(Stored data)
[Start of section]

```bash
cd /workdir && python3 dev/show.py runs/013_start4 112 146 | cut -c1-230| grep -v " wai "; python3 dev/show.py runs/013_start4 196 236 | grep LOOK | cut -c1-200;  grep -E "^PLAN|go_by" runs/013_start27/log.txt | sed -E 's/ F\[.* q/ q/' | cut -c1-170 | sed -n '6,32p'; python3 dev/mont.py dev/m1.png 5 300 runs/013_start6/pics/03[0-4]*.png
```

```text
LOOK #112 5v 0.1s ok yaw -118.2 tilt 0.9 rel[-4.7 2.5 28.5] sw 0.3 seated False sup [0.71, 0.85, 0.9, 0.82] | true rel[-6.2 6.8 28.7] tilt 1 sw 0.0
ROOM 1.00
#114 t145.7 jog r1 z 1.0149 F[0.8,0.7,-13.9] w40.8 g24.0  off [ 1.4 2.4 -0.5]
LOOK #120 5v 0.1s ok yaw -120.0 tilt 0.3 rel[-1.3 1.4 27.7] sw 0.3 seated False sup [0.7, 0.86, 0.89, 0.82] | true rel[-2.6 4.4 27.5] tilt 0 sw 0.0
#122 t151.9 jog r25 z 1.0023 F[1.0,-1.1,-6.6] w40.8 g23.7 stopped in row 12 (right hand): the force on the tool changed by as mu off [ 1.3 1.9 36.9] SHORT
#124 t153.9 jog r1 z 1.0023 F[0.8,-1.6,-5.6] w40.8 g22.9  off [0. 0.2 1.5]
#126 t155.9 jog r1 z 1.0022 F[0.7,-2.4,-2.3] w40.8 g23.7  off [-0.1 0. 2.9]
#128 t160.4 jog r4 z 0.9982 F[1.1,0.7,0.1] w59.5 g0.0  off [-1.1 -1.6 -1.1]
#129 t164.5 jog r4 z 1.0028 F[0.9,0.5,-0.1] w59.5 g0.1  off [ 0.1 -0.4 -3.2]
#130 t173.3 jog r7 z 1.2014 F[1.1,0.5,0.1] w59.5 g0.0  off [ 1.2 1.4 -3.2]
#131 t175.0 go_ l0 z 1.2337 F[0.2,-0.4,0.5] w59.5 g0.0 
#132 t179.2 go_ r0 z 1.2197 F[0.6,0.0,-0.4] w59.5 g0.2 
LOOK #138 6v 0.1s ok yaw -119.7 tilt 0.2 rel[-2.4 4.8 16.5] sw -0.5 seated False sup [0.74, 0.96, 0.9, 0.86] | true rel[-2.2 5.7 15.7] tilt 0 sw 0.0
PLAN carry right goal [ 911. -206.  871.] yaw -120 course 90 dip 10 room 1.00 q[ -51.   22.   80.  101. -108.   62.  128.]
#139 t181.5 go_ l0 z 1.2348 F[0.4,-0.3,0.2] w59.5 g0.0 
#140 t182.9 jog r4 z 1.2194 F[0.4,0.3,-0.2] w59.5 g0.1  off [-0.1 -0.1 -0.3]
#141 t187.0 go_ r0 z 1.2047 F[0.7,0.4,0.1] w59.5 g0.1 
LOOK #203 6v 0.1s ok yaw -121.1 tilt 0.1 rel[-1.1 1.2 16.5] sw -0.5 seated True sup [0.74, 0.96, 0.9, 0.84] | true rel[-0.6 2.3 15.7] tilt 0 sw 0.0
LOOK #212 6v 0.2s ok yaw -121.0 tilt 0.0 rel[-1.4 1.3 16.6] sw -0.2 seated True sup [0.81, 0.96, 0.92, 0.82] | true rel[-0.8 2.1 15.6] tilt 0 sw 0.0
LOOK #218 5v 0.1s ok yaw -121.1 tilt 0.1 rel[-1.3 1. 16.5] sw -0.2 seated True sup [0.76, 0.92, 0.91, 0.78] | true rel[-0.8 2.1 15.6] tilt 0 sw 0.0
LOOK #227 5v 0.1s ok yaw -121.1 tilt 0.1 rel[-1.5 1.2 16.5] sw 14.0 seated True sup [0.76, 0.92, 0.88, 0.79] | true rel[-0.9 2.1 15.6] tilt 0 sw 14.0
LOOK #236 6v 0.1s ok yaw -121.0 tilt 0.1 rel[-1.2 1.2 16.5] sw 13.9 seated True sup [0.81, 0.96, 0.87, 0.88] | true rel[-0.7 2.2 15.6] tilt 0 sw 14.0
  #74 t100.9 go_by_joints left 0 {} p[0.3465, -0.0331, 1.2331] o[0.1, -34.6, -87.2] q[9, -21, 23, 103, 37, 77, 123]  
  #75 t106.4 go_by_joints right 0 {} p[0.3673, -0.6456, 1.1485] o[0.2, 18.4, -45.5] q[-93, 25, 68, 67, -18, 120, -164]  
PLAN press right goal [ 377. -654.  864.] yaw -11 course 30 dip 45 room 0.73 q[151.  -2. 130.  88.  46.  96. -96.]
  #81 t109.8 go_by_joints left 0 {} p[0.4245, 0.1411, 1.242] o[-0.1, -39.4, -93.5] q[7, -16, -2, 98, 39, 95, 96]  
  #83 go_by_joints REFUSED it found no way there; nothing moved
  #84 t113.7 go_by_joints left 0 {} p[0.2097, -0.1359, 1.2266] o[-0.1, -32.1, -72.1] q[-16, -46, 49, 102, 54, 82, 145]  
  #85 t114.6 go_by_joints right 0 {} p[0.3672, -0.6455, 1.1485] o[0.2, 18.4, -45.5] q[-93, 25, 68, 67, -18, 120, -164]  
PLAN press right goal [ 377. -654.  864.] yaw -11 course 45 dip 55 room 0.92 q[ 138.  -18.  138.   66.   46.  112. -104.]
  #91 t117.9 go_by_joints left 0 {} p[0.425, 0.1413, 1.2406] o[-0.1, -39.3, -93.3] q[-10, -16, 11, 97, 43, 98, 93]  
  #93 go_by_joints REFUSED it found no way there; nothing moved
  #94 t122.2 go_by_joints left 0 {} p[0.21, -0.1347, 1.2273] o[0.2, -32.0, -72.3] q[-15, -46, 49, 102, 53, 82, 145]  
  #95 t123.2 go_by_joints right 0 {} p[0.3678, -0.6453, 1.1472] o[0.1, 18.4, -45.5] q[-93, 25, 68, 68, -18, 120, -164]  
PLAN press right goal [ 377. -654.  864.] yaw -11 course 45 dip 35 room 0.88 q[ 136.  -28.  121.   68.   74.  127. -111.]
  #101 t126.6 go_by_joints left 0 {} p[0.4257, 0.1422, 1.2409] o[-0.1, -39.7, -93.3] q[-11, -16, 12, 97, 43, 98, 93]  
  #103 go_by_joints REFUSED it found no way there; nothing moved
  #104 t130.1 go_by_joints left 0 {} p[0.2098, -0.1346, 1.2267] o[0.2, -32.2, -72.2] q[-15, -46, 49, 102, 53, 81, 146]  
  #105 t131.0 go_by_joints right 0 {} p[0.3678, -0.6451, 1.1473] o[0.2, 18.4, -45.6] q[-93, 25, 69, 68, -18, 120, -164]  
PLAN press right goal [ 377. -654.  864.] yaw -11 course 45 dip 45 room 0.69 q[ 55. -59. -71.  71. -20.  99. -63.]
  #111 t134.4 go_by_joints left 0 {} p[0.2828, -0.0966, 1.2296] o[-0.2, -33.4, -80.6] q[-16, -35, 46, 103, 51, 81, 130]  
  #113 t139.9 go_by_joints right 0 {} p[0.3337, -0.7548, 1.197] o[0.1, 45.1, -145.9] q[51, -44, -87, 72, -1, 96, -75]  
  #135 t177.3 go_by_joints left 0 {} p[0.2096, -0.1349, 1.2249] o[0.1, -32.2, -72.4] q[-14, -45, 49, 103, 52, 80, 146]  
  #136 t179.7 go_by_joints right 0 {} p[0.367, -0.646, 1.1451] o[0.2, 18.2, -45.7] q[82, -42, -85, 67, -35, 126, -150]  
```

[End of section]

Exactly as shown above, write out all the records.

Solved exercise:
```bash
cd /workdir && python3 dev/show.py runs/013_start4 112 146 | cut -c1-230| grep -v " wai "; python3 dev/show.py runs/013_start4 196 236 | grep LOOK | cut -c1-200;  grep -E "^PLAN|go_by" runs/013_start27/log.txt | sed -E 's/ F\[.* q/ q/' | cut -c1-170 | sed -n '6,32p'; python3 dev/mont.py dev/m1.png 5 300 runs/013_start6/pics/03[0-4]*.png
```

```text
LOOK #112 5v 0.1s ok yaw -118.2 tilt 0.9 rel[-4.7 2.5 28.5] sw 0.3 seated False sup [0.71, 0.85, 0.9, 0.82] | true rel[-6.2 6.8 28.7] tilt 1 sw 0.0
ROOM 1.00
#114 t145.7 jog r1 z 1.0149 F[0.8,0.7,-13.9] w40.8 g24.0  off [ 1.4 2.4 -0.5]
LOOK #120 5v 0.1s ok yaw -120.0 tilt 0.3 rel[-1.3 1.4 27.7] sw 0.3 seated False sup [0.7, 0.86, 0.89, 0.82] | true rel[-2.6 4.4 27.5] tilt 0 sw 0.0
#122 t151.9 jog r25 z 1.0023 F[1.0,-1.1,-6.6] w40.8 g23.7 stopped in row 12 (right hand): the force on the tool changed by as mu off [ 1.3 1.9 36.9] SHORT
#124 t153.9 jog r1 z 1.0023 F[0.8,-1.6,-5.6] w40.8 g22.9  off [0. 0.2 1.5]
#126 t155.9 jog r1 z 1.0022 F[0.7,-2.4,-2.3] w40.8 g23.7  off [-0.1 0. 2.9]
#128 t160.4 jog r4 z 0.9982 F[1.1,0.7,0.1] w59.5 g0.0  off [-1.1 -1.6 -1.1]
#129 t164.5 jog r4 z 1.0028 F[0.9,0.5,-0.1] w59.5 g0.1  off [ 0.1 -0.4 -3.2]
#130 t173.3 jog r7 z 1.2014 F[1.1,0.5,0.1] w59.5 g0.0  off [ 1.2 1.4 -3.2]
#131 t175.0 go_ l0 z 1.2337 F[0.2,-0.4,0.5] w59.5 g0.0 
#132 t179.2 go_ r0 z 1.2197 F[0.6,0.0,-0.4] w59.5 g0.2 
LOOK #138 6v 0.1s ok yaw -119.7 tilt 0.2 rel[-2.4 4.8 16.5] sw -0.5 seated False sup [0.74, 0.96, 0.9, 0.86] | true rel[-2.2 5.7 15.7] tilt 0 sw 0.0
PLAN carry right goal [ 911. -206.  871.] yaw -120 course 90 dip 10 room 1.00 q[ -51.   22.   80.  101. -108.   62.  128.]
#139 t181.5 go_ l0 z 1.2348 F[0.4,-0.3,0.2] w59.5 g0.0 
#140 t182.9 jog r4 z 1.2194 F[0.4,0.3,-0.2] w59.5 g0.1  off [-0.1 -0.1 -0.3]
#141 t187.0 go_ r0 z 1.2047 F[0.7,0.4,0.1] w59.5 g0.1 
LOOK #203 6v 0.1s ok yaw -121.1 tilt 0.1 rel[-1.1 1.2 16.5] sw -0.5 seated True sup [0.74, 0.96, 0.9, 0.84] | true rel[-0.6 2.3 15.7] tilt 0 sw 0.0
LOOK #212 6v 0.2s ok yaw -121.0 tilt 0.0 rel[-1.4 1.3 16.6] sw -0.2 seated True sup [0.81, 0.96, 0.92, 0.82] | true rel[-0.8 2.1 15.6] tilt 0 sw 0.0
LOOK #218 5v 0.1s ok yaw -121.1 tilt 0.1 rel[-1.3 1. 16.5] sw -0.2 seated True sup [0.76, 0.92, 0.91, 0.78] | true rel[-0.8 2.1 15.6] tilt 0 sw 0.0
LOOK #227 5v 0.1s ok yaw -121.1 tilt 0.1 rel[-1.5 1.2 16.5] sw 14.0 seated True sup [0.76, 0.92, 0.88, 0.79] | true rel[-0.9 2.1 15.6] tilt 0 sw 14.0
LOOK #236 6v 0.1s ok yaw -121.0 tilt 0.1 rel[-1.2 1.2 16.5] sw 13.9 seated True sup [0.81, 0.96, 0.87, 0.88] | true rel[-0.7 2.2 15.6] tilt 0 sw 14.0
  #74 t100.9 go_by_joints left 0 {} p[0.3465, -0.0331, 1.2331] o[0.1, -34.6, -87.2] q[9, -21, 23, 103, 37, 77, 123]  
  #75 t106.4 go_by_joints right 0 {} p[0.3673, -0.6456, 1.1485] o[0.2, 18.4, -45.5] q[-93, 25, 68, 67, -18, 120, -164]  
PLAN press right goal [ 377. -654.  864.] yaw -11 course 30 dip 45 room 0.73 q[151.  -2. 130.  88.  46.  96. -96.]
  #81 t109.8 go_by_joints left 0 {} p[0.4245, 0.1411, 1.242] o[-0.1, -39.4, -93.5] q[7, -16, -2, 98, 39, 95, 96]  
  #83 go_by_joints REFUSED it found no way there; nothing moved
  #84 t113.7 go_by_joints left 0 {} p[0.2097, -0.1359, 1.2266] o[-0.1, -32.1, -72.1] q[-16, -46, 49, 102, 54, 82, 145]  
  #85 t114.6 go_by_joints right 0 {} p[0.3672, -0.6455, 1.1485] o[0.2, 18.4, -45.5] q[-93, 25, 68, 67, -18, 120, -164]  
PLAN press right goal [ 377. -654.  864.] yaw -11 course 45 dip 55 room 0.92 q[ 138.  -18.  138.   66.   46.  112. -104.]
  #91 t117.9 go_by_joints left 0 {} p[0.425, 0.1413, 1.2406] o[-0.1, -39.3, -93.3] q[-10, -16, 11, 97, 43, 98, 93]  
  #93 go_by_joints REFUSED it found no way there; nothing moved
  #94 t122.2 go_by_joints left 0 {} p[0.21, -0.1347, 1.2273] o[0.2, -32.0, -72.3] q[-15, -46, 49, 102, 53, 82, 145]  
  #95 t123.2 go_by_joints right 0 {} p[0.3678, -0.6453, 1.1472] o[0.1, 18.4, -45.5] q[-93, 25, 68, 68, -18, 120, -164]  
PLAN press right goal [ 377. -654.  864.] yaw -11 course 45 dip 35 room 0.88 q[ 136.  -28.  121.   68.   74.  127. -111.]
  #101 t126.6 go_by_joints left 0 {} p[0.4257, 0.1422, 1.2409] o[-0.1, -39.7, -93.3] q[-11, -16, 12, 97, 43, 98, 93]  
  #103 go_by_joints REFUSED it found no way there; nothing moved
  #104 t130.1 go_by_joints left 0 {} p[0.2098, -0.1346, 1.2267] o[0.2, -32.2, -72.2] q[-15, -46, 49, 102, 53, 81, 146]  
  #105 t131.0 go_by_joints right 0 {} p[0.3678, -0.6451, 1.1473] o[0.2, 18.4, -45.6] q[-93, 25, 69, 68, -18, 120, -164]  
PLAN press right goal [ 377. -654.  864.] yaw -11 course 45 dip 45 room 0.69 q[ 55. -59. -71.  71. -20.  99. -63.]
  #111 t134.4 go_by_joints left 0 {} p[0.2828, -0.0966, 1.2296] o[-0.2, -33.4, -80.6] q[-16, -35, 46, 103, 51, 81, 130]  
  #113 t139.9 go_by_joints right 0 {} p[0.3337, -0.7548, 1.197] o[0.1, 45.1, -145.9] q[51, -44, -87, 72, -1, 96, -75]  
  #135 t177.3 go_by_joints left 0 {} p[0.2096, -0.1349, 1.2249] o[0.1, -32.2, -72.4] q[-14, -45, 49, 103, 52, 80, 146]  
  #136 t179.7 go_by_joints right 0 {} p[0.367, -0.646, 1.1451] o[0.2, 18.2, -45.7] q[82, -42, -85, 67, -35, 126, -150]  
```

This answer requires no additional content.